Obria is also investing in online technology, offering online appointment scheduling and a telemedicine app aimed at millennials.
“This is how health care is changing,” Bravo explained.
What women deserve
Abortion continues to be considered by women because society shows them few other thinkable options, according to Serrin Foster, president of Feminists for Life, which launched a campaign 16 years ago it branded “Women Deserve Better” than abortion.
She believes American society needs to be more intentional about providing “better solutions” than abortion for pregnant women. “That is a huge issue,” she told Angelus News.
The reasons women give for abortion have hardly changed since the Supreme Court legalized abortion on the national level in the 1973 Roe v.
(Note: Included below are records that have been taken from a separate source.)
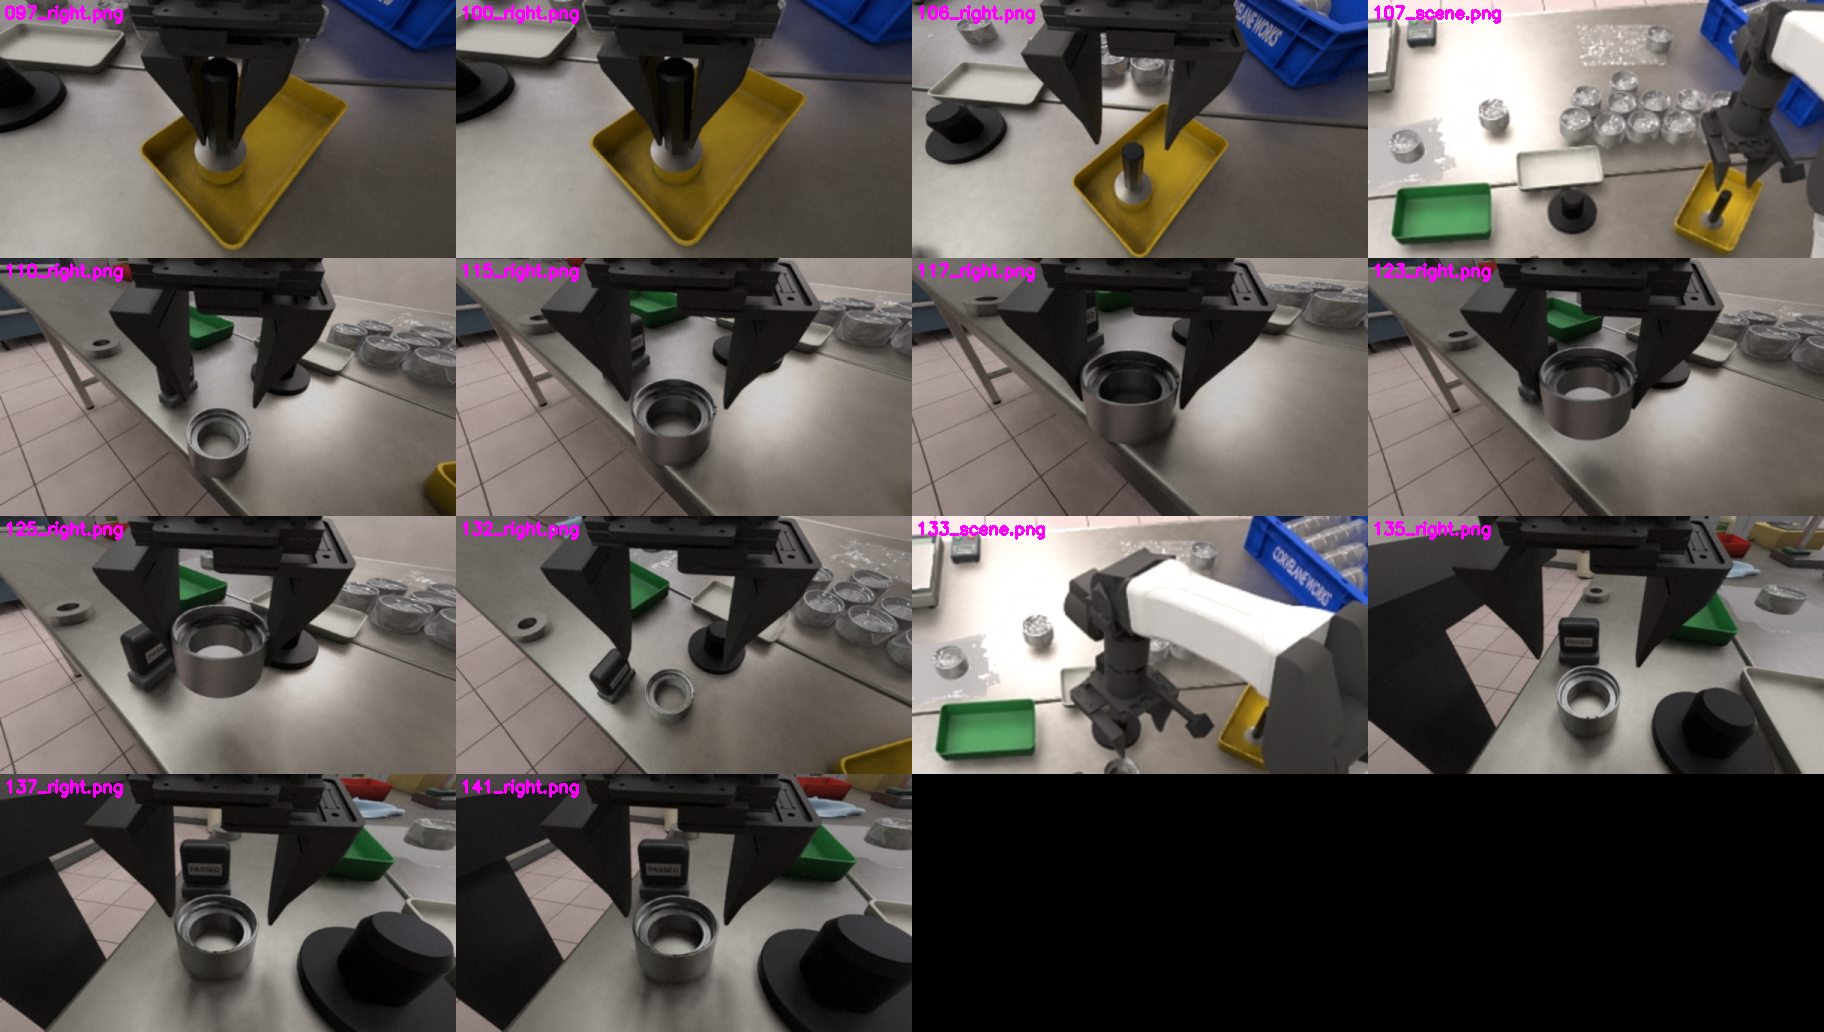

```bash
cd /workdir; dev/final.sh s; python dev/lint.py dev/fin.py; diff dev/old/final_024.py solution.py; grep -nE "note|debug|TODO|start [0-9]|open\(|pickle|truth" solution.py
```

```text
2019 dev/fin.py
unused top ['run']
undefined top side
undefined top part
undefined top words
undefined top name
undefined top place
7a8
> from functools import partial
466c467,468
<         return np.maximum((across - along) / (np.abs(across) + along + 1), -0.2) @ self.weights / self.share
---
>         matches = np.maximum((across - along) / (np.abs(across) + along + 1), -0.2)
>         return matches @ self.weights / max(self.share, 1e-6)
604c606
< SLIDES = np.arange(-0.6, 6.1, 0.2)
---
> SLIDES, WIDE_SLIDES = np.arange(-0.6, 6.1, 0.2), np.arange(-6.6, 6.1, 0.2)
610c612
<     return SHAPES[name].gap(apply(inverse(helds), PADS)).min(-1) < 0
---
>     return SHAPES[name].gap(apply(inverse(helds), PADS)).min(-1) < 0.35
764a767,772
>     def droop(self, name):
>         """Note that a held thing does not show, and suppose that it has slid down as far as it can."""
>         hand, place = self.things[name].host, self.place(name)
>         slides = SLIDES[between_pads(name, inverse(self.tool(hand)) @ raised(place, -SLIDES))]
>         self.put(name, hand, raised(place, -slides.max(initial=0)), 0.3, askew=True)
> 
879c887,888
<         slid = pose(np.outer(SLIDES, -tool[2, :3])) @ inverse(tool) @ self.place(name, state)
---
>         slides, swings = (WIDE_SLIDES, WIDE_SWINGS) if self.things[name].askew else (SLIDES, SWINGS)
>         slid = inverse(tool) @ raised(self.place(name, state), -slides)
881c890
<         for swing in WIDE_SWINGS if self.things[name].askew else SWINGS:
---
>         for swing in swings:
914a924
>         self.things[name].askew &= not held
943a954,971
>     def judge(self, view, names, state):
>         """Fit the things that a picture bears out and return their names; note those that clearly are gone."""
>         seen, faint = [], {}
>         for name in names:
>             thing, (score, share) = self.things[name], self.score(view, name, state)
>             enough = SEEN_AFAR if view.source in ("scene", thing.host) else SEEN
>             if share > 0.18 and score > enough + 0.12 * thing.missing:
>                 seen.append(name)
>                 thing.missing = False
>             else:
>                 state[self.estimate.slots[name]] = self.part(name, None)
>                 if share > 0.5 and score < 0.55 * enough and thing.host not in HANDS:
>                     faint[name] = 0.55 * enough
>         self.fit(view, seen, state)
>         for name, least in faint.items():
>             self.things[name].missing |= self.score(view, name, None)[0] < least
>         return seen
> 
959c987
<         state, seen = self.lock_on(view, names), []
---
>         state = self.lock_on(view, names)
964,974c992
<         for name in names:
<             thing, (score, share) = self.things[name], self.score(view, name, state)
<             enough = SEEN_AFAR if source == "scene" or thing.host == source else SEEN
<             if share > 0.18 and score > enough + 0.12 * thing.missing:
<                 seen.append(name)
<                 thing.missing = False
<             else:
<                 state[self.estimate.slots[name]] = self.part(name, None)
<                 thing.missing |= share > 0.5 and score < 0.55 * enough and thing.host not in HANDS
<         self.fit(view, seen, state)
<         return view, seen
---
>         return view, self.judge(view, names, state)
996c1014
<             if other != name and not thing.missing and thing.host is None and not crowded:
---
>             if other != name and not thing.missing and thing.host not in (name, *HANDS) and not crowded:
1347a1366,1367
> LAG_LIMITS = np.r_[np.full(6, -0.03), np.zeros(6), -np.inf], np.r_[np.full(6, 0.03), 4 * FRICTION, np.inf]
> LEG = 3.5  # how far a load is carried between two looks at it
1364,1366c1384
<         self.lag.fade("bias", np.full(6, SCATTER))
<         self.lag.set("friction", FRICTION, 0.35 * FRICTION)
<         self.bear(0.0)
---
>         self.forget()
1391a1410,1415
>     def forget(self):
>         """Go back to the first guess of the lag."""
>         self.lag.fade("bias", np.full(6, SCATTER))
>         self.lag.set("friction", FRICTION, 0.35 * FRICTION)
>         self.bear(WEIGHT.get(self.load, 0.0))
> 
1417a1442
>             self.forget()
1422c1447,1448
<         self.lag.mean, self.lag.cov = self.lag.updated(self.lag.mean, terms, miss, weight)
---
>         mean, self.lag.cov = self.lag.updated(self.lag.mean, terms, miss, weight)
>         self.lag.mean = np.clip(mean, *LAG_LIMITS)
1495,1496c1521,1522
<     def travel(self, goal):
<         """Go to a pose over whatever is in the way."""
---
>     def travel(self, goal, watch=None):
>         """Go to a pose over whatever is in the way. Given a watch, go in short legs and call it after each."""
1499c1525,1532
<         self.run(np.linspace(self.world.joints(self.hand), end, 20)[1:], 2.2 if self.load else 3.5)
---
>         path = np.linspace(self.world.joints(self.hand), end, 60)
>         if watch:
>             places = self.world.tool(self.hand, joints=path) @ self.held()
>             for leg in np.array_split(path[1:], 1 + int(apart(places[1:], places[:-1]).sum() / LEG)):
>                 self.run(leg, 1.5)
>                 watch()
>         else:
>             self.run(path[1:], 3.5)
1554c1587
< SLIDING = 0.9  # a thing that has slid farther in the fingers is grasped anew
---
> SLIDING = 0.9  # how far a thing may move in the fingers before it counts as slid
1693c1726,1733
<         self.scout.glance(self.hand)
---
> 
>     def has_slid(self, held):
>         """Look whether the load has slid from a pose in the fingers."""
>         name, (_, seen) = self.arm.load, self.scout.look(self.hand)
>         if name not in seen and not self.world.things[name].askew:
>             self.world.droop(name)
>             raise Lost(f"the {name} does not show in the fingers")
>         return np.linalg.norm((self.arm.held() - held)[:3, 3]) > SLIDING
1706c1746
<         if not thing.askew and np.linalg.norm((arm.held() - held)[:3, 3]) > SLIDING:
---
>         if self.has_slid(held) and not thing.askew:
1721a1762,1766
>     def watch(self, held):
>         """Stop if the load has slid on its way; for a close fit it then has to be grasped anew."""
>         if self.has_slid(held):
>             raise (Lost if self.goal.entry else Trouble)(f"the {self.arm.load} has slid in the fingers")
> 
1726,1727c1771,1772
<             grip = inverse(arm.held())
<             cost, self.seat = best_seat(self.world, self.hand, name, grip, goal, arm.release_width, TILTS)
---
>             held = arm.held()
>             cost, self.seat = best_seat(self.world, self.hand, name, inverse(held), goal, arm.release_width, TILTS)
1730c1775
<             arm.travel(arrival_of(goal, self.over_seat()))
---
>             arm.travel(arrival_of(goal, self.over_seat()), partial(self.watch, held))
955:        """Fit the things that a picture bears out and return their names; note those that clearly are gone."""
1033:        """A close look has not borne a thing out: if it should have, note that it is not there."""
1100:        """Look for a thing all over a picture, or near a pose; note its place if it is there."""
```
Wade decision, according to Foster.
Those reasons include concerns about their existing responsibilities to others, the inability to afford another child and fears that they’d no longer be able to work, go to school or care for their dependents.
In higher education, women have been forced to comply with an educational system that assumes a lack of responsibility for children, leading to lower graduation rates for women who are mothers.
As a result of these assumptions, which essentially discriminate against women, Foster said, “We are seeing a feminization of poverty.”
‘Hard but doable’
Foster proposes several measures to make education friendlier to young mothers. Campuses could offer family-based housing, on-campus child care and flexibility for mothers through online learning or accommodating schedules.
Camille Rodriguez, a coordinator for Students For Life, said her organization is trying to push colleges to make lactation rooms and diaper-changing stations more readily available and to give women more flexibility in their scheduling.
Valle hopes that more young women and girls facing unexpected pregnancy will hear the same message she did. She wishes that society would hold up more visible examples of successful young mothers, so that young women faced with an unexpected pregnancy could take encouragement in knowing their future is not over.
Going through college as a young mother, Valle said, was “hard, but doable.” Having a network of support was key, and thankfully, her family supported her decision to keep her baby, helped her substantially and encouraged her to succeed.
Her daughter’s paternal grandparents also played a “very supportive” role. And having a daughter kept pushing her forward, even on her hardest days.
“What motivated me was knowing I have a daughter.”
Peter Jesserer Smith, a staff writer for EWTN's National Catholic Register, is a frequent contributor to Angelus. His most recent article for Angelus, on the nuclear tensions with North Korea, was published in our Dec. 15, 2017 edition.